DT13562 - DT: Morocco: double taxation agreement, Article 13: Capital gains
(1) Capital gains from the alienation of immovable property, as
defined in paragraph (2) of Article 6, or from the alienation of
shares or comparable interests in a real property co- operative or
in a company of which the assets consist principally of such
property may be taxed in the Contracting State in which such
property is situated.
(2) Capital gains from the alienation of movable property
forming part of the business property of a permanent establishment
which an enterprise of a Contracting State has in the other
Contracting State or of movable property pertaining to a fixed base
available to a resident of a Contracting State in the other
Contracting State for the purpose of performing professional
services, including such gains from the alienation of such a
permanent establishment (alone or together with the whole
enterprise) or of such a fixed base, may be taxed in the other
State.
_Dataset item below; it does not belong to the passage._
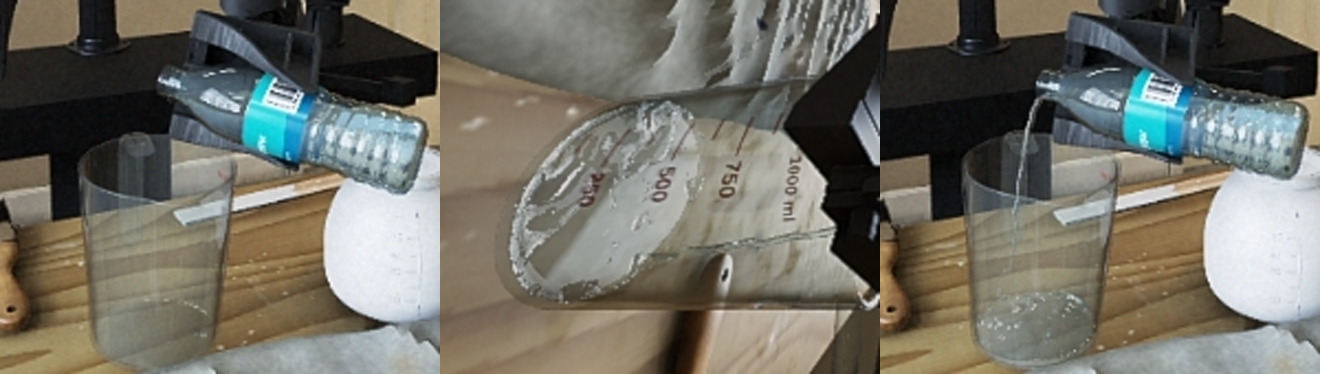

However, capital gains derived by a resident of a
Contracting State from the alienation of ships and aircraft
operated in international traffic and movable property pertaining
to the operation of such ships and aircraft shall be taxable only
in that Contracting State.
(3) Capital gains from the alienation of any property other
than those mentioned in paragraphs (1) and (2) of this Article
shall be taxable only in the Contracting State of which the
alienator is a resident .
(4) The provisions of paragraph (3) of this Article shall not
affect the right of a Contracting State to levy according to its
own law a tax on capital gains from the alienation of movable
property derived by an individual who is a resident of the other
Contracting State and has been a resident of the first-mentioned
Contracting State at any time during the five years immediately
preceding the alienation of the property.